There are companies that specialize in multiplex qPCR for pathogen detection. Alternative platforms, however, often are as good as qPCR for this purpose. It is challenging to develop multiplex qPCR tests with high sensitivity and specificity for clinical samples.
It is my understanding that the traditional approach to detecting SNPs using techniques such as pulse field electrophoresis has been replaced by qPCR using fluorescence-based hydrolysis probes.
The qPCR technology would have several advantages over this traditional approach. Hydrolysis probes are designed to emit fluorescence following 100% hybridization to the target sequence. This makes them ideal for SNP detection. Also, the increased throughput and closed system of the qPCR are advantageous.
Lights-On/Lights-Off probes are ideally suited for distinguishing wild-type and drug-resistant strains.

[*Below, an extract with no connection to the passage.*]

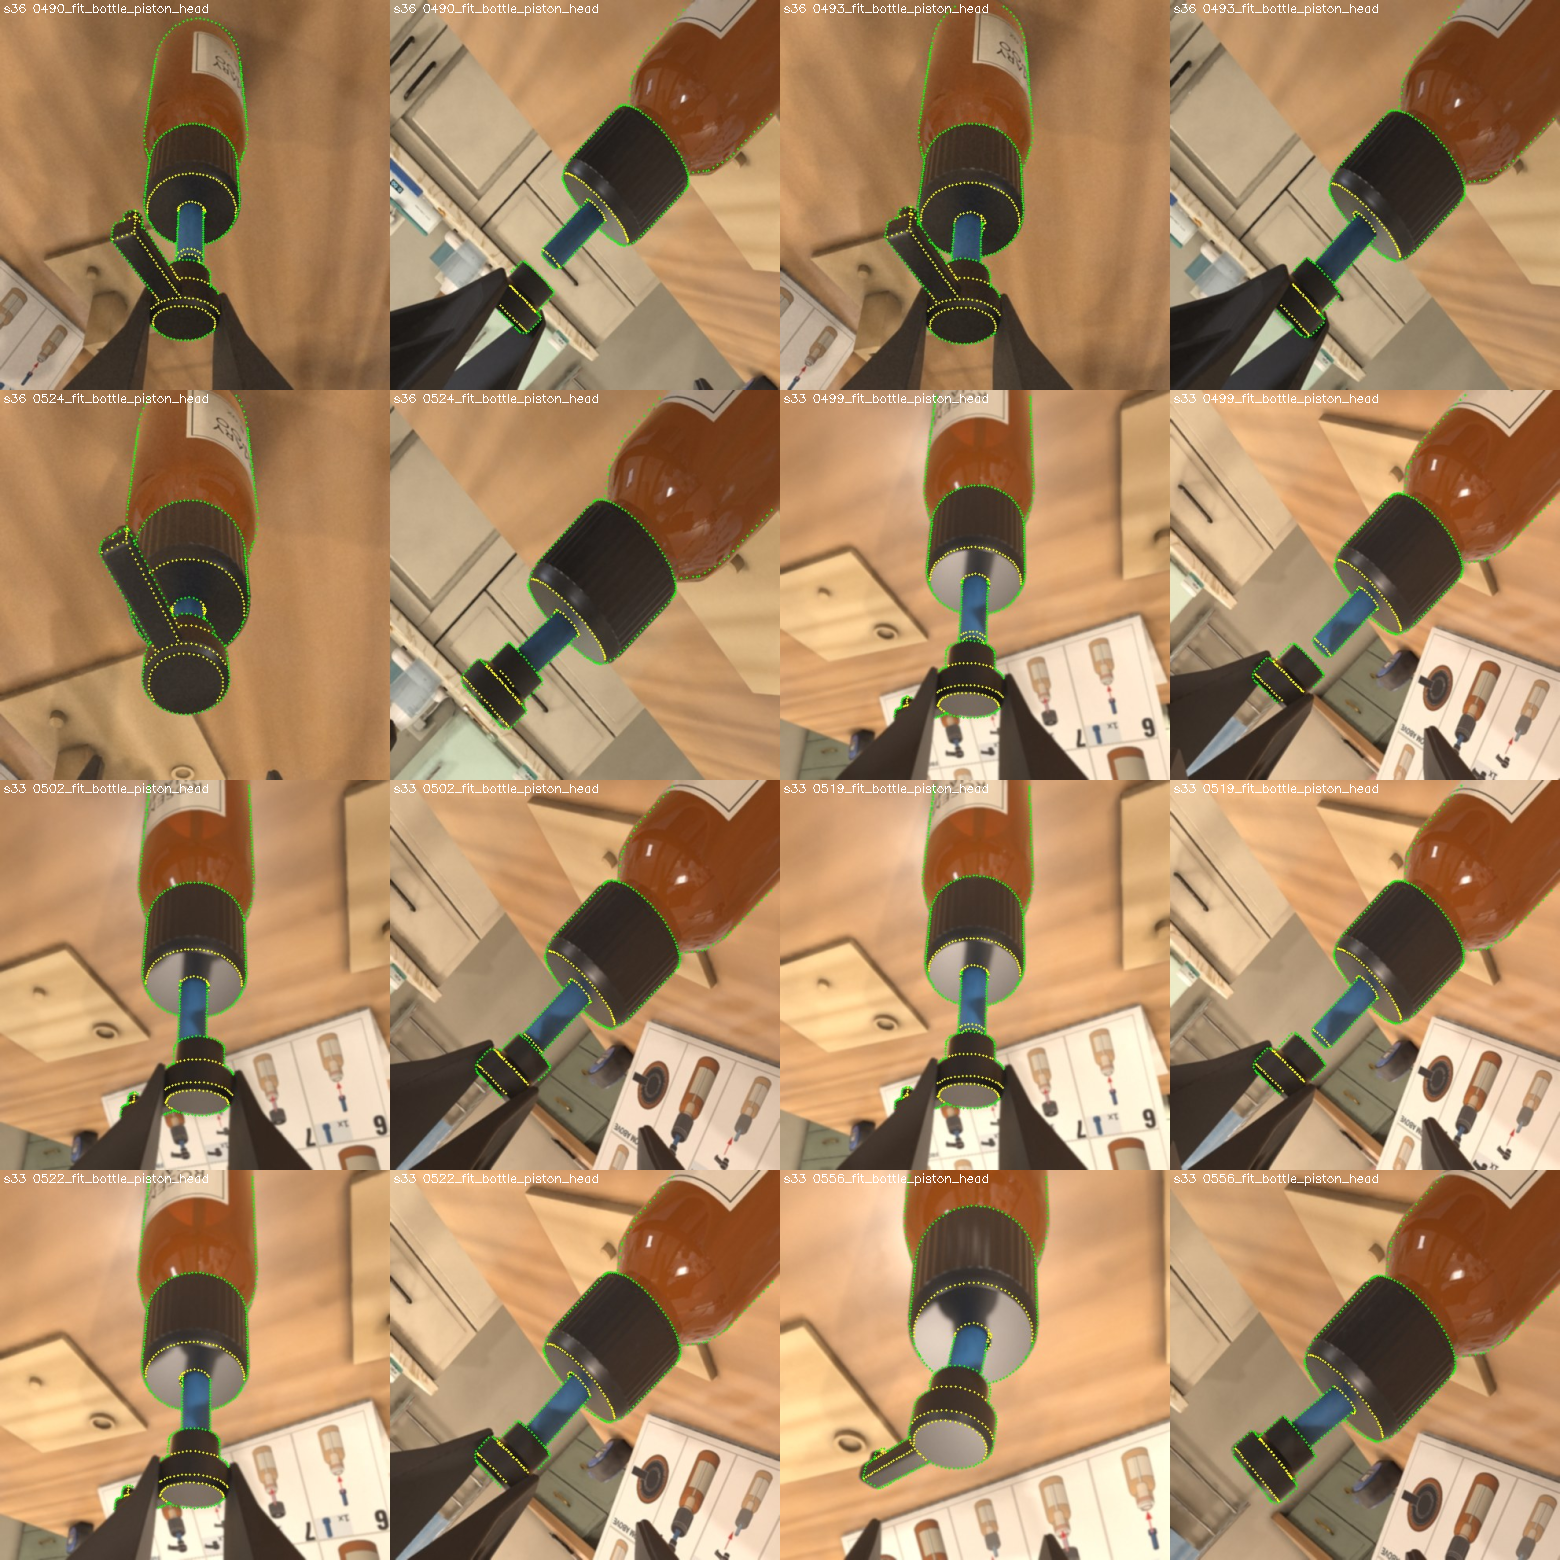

Indeed, we are currently finishing construction of an assay for M/XDR- TB, which can distinguish all of the significant mutations responsible for rifampicin resistance using a single color and in other colors can simultaneously detect and distinguish the major mutations for resistances to isoniazid, ethambutol, fluoroquinolones, and aminoglycosides.
This multiplex assay also distinguishes M. tuberculosis, M. bovis, and M. aftricanum (all MTBCs) from approximately 20 different species of NTM (nontuberculosis Mycobacteria).